RFK Jr. Lays Out Argument That Biden’s a Bigger Threat to Democracy Than Trump

William Vaillancourt / The Daily Beast
RFK Jr. Lays Out Argument That Biden’s a Bigger Threat to Democracy Than Trump Robert F. Kennedy Jr. (photo: Alessandro Bremec/NurPhoto)

On CNN, Kennedy—who some believe could help Trump win in November—was also confronted with his old criticisms of “spoiler” candidate Ralph Nader before the 2000 election.

Robert F. Kennedy Jr. wanted the public to know Monday that there’s an argument to be made for President Joe Biden being a larger threat to democracy than Donald Trump, although, despite giving an impassioned answer about how Biden’s administration has supposedly wronged him greatly, Kennedy still insisted that he himself would never make that argument.
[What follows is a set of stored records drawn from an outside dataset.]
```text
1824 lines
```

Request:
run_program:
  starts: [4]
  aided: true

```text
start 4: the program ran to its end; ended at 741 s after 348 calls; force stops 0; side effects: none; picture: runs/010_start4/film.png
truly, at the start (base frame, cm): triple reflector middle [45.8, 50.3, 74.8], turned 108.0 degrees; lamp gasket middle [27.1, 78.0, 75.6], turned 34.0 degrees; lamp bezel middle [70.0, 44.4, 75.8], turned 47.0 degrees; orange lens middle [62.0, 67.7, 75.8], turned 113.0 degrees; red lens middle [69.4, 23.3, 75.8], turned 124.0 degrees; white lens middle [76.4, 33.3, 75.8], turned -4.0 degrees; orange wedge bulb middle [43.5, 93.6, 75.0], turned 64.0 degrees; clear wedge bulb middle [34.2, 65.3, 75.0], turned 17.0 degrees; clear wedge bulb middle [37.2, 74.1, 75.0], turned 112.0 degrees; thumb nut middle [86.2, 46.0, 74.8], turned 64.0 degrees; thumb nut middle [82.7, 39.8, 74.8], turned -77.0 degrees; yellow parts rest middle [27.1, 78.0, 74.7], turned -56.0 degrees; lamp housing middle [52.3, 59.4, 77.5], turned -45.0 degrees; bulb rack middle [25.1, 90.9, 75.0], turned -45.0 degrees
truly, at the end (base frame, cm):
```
In a lengthy CNN interview on Erin Burnett OutFront, Kennedy was questioned about his equivocating stance on the subject.

“When people talk about the threat to democracy that Trump poses, do you think that that is equal to Biden?” Burnett asked.

“Listen, I can make the argument that President Biden is a much worse threat to democracy and the reason for that is President Biden is… the first president in history that has used the federal agencies to censor political speech so it censors his opponent,” Kennedy claimed.

“I can say that because I just won a case in the federal court of appeals—now before the Supreme Court—that shows he started censoring not just me, but 37 hours after he took office he was censoring me,” he went on.

Kennedy was apparently referring to a preliminary injunction he won in February in his lawsuit claiming the government improperly leaned on social media platforms to censor his statements about vaccines.

Kennedy’s conspiratorial opinions on vaccines have in part caused many of his family members to oppose his candidacy.

Kennedy then seemed to gloss over Trump’s behavior after the 2020 election.

“The greatest threat to democracy is not somebody who questions election returns, but a president of the United States who will use the power of his office to force social media companies—Facebook, Instagram, Twitter—to open a portal and give access to that portal to the FBI, CIA, the IRS, the…NIH, to censor his political critics,” he said. “Those are really critical threats to democracy.”

Kennedy also lashed out at Biden for not granting him Secret Service protection, even though there are doubts as to whether he even meets the criteria for such treatment.

Burnett returned to Trump’s efforts to overturn the 2020 election. “How is that not a threat to democracy?”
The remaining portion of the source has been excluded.